Oka and I looked at each other. Kalei had still been on and off weird ever since the club day, and I was starting to piece together why. I was also starting to piece together that Kalei was not as far along piecing together why she’d been really weird.
“I think I just figured something out,” Amara said.
Kalei whipped her head around. “What? It’s nothing. What are you talking about? I don’t…you’re all staring.”
“What did you find, Amara?” I asked.
“I did want to defend this spot," Amara said, fidgeting with one of her hair ties. "But I’m sure like you three natural curiosity takes over in a situation like this. And Aira and Laenie never said we couldn’t figure out what this mystery they want us to guard is, right?”
“So your realization is more of a personal decision to try and figure it out than a clue.” Oka said.
“Oh, I found this cord too.” Amara said, pulling a cable out of the sand. My gut instinct said it was some kind of bomb fuse and we were all about to explode, but nothing happened when Amara pulled on it.
“Kalei, your theory that it’s a secret hidden video game console prototype may be right.” I said.
“That was like fifth or sixth on my list!” Kalei said. “And Zates, you get bonus points for saying ‘console prototype’ and not ‘video game thing.’”
“I’ve learned a thing or two from you,” I said.
Amara was still straining to pull on the cable, which weirdly wasn’t breaking from how hard she was pulling.
“Maybe we should take a look at this cord instead of pulling it that way,” Oka said. “How far does it go?”
Amara grunted, and finally stopped pulling. “I suppose we could try that.” She started checking the cable, pulling more of it out of the sand away from the first spot it was connected to. She hit another spot where the cord stopped.
“This doesn’t feel as anchored as the other side,” Amara said, and started pulling with all her might again. We all joined in to help her, with Kalei pulling on the cord with Amara as Oka and I worked at the sand. Finally, something popped out of the sand. The cord was attached to a small metal device.
“It’s a little generator.” Amara said. “Almost as cute as Rain! But definitely not as cute as Rain.”
“So…” Oka said. “Aira and Laenie found some kind of mechanism. And they wanted to guard it, so they buried it?”
“Or they found it buried,” Amara said. “That also wasn’t clear from what they told me.”
“So what do we do now?” I asked. “It doesn’t seem like it’s on if it’s electric.”
“Yeah, it’d be humming or something then, right?” Kalei asked.
Suddenly I had an idea as I looked at the connection point on the smaller generator device thing.
“If I know anything about technology,” I said. “The solution here is to unplug it and plug it back in!”

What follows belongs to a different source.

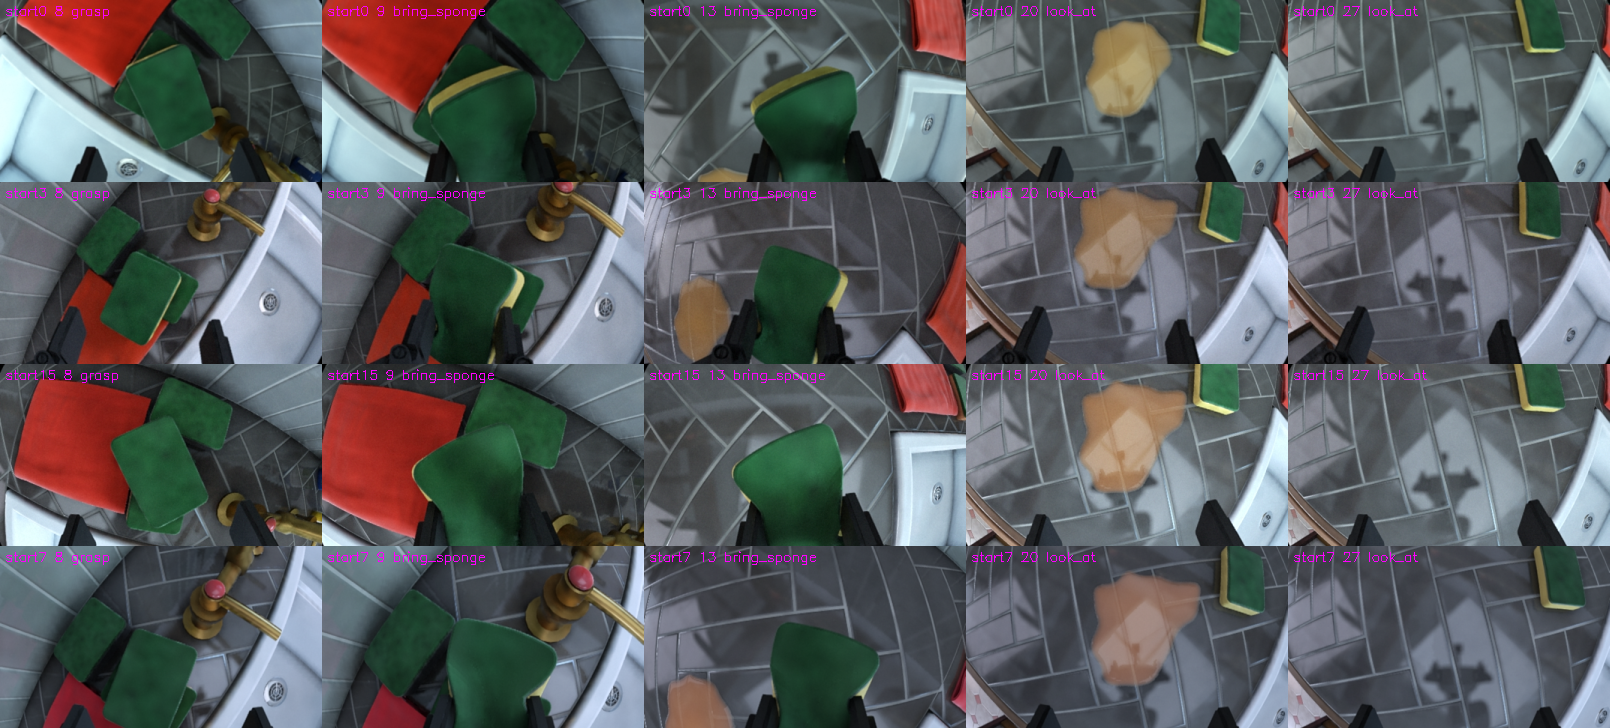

I reached for the plug, and mid-motion had the sudden panic thought of being instantly electrocuted and killed. But It just felt like the plug for the big desktop computer Stella got for work and gave me internet time on a few years before smartphones were affordable. One time I clicked a popup I shouldn’t have and Stella got home right as some really unfortunate images appeared on screen, so it was unplug city time. Luckily I didn’t have Stella breathing down my neck as a blank screen slowly loaded, mercifully not on what it froze on. When I plugged it in, something made a dinging sound that sounded almost like our wristbands.
The ground shook, and I went full like fetal position immediately on the sand, expecting to get instantly exploded and killed. Finally, the shaking stopped. A few seconds after, I worked up the nerve to lift my head. The others luckily didn’t notice my cowering, they were too busy looking at the big silver not quite sphere thing that had risen from beneath the sand, connected to the cord. A big ‘09’ was projected in front of it.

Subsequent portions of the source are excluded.